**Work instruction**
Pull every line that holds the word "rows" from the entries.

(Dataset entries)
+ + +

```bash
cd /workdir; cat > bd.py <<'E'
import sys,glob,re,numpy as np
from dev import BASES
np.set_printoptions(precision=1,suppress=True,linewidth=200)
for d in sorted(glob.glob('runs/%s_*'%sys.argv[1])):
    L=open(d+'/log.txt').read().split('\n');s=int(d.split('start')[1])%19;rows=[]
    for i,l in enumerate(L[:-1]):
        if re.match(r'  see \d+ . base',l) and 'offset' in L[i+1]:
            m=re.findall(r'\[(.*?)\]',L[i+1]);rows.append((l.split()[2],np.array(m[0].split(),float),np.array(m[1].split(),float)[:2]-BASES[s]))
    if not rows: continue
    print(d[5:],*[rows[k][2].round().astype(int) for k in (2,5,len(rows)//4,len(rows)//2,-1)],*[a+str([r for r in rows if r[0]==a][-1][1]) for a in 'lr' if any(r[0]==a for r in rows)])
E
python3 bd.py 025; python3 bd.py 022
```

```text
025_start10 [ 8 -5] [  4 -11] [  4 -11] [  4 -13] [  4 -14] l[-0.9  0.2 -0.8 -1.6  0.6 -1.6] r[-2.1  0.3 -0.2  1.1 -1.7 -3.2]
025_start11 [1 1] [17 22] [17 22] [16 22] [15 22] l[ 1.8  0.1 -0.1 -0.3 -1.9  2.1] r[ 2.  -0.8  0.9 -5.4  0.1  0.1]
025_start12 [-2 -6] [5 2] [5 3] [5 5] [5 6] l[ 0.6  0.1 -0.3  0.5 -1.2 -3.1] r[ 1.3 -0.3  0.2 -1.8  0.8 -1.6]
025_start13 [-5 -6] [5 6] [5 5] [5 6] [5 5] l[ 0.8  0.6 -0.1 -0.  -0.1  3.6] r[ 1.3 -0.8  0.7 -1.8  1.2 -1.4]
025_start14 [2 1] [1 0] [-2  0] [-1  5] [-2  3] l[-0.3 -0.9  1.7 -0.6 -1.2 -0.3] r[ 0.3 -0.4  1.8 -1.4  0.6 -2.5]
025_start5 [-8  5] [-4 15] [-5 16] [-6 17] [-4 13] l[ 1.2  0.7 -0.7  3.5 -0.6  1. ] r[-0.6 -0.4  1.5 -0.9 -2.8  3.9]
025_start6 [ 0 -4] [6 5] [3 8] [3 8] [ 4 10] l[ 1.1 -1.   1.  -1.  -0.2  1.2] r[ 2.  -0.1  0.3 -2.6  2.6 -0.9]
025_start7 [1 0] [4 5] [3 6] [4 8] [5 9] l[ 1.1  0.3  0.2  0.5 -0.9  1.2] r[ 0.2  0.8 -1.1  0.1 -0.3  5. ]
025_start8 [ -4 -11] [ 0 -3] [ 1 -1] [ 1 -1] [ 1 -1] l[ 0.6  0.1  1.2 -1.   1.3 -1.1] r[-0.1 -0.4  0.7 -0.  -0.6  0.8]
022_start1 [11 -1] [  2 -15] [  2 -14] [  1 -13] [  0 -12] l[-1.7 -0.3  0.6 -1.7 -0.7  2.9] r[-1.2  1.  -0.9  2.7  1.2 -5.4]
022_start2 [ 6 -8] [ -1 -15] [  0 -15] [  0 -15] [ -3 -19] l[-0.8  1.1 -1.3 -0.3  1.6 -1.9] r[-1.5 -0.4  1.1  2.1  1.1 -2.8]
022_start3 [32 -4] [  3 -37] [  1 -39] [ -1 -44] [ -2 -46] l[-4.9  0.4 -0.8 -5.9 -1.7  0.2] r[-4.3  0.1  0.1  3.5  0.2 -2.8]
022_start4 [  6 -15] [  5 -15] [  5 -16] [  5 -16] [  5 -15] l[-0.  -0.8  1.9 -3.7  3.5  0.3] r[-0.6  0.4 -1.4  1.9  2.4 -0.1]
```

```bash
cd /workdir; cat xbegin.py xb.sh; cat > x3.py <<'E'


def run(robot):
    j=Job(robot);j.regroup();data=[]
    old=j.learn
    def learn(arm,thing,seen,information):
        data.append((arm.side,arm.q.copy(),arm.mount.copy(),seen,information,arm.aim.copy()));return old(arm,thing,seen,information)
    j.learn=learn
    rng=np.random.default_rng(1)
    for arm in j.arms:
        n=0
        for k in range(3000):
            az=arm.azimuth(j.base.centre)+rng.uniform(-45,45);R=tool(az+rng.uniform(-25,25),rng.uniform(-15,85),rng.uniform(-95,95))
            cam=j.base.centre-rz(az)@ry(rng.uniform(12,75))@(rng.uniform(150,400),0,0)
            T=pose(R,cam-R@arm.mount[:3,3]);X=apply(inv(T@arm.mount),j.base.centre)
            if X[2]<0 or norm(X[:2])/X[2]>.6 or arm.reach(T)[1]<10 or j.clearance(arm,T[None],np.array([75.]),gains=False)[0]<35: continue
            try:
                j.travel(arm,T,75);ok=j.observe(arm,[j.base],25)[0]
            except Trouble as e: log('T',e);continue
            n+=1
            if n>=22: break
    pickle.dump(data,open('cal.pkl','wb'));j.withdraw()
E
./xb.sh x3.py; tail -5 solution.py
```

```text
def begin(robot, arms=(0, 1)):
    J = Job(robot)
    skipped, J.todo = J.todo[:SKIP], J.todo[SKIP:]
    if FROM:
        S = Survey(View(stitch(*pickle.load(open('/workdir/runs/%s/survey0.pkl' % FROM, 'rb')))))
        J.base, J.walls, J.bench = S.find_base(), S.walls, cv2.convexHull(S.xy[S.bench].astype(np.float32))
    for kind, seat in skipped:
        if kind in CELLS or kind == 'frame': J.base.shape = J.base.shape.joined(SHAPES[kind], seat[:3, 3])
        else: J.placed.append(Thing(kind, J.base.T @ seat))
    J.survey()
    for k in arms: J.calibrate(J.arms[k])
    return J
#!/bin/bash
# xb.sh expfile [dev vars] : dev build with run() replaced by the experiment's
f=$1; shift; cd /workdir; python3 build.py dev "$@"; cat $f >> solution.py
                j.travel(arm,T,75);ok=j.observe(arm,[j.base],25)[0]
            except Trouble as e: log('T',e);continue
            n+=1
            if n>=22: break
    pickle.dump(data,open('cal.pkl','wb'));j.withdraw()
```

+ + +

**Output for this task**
    L=open(d+'/log.txt').read().split('\n');s=int(d.split('start')[1])%19;rows=[]
            m=re.findall(r'\[(.*?)\]',L[i+1]);rows.append((l.split()[2],np.array(m[0].split(),float),np.array(m[1].split(),float)[:2]-BASES[s]))
    if not rows: continue
    print(d[5:],*[rows[k][2].round().astype(int) for k in (2,5,len(rows)//4,len(rows)//2,-1)],*[a+str([r for r in rows if r[0]==a][-1][1]) for a in 'lr' if any(r[0]==a for r in rows)])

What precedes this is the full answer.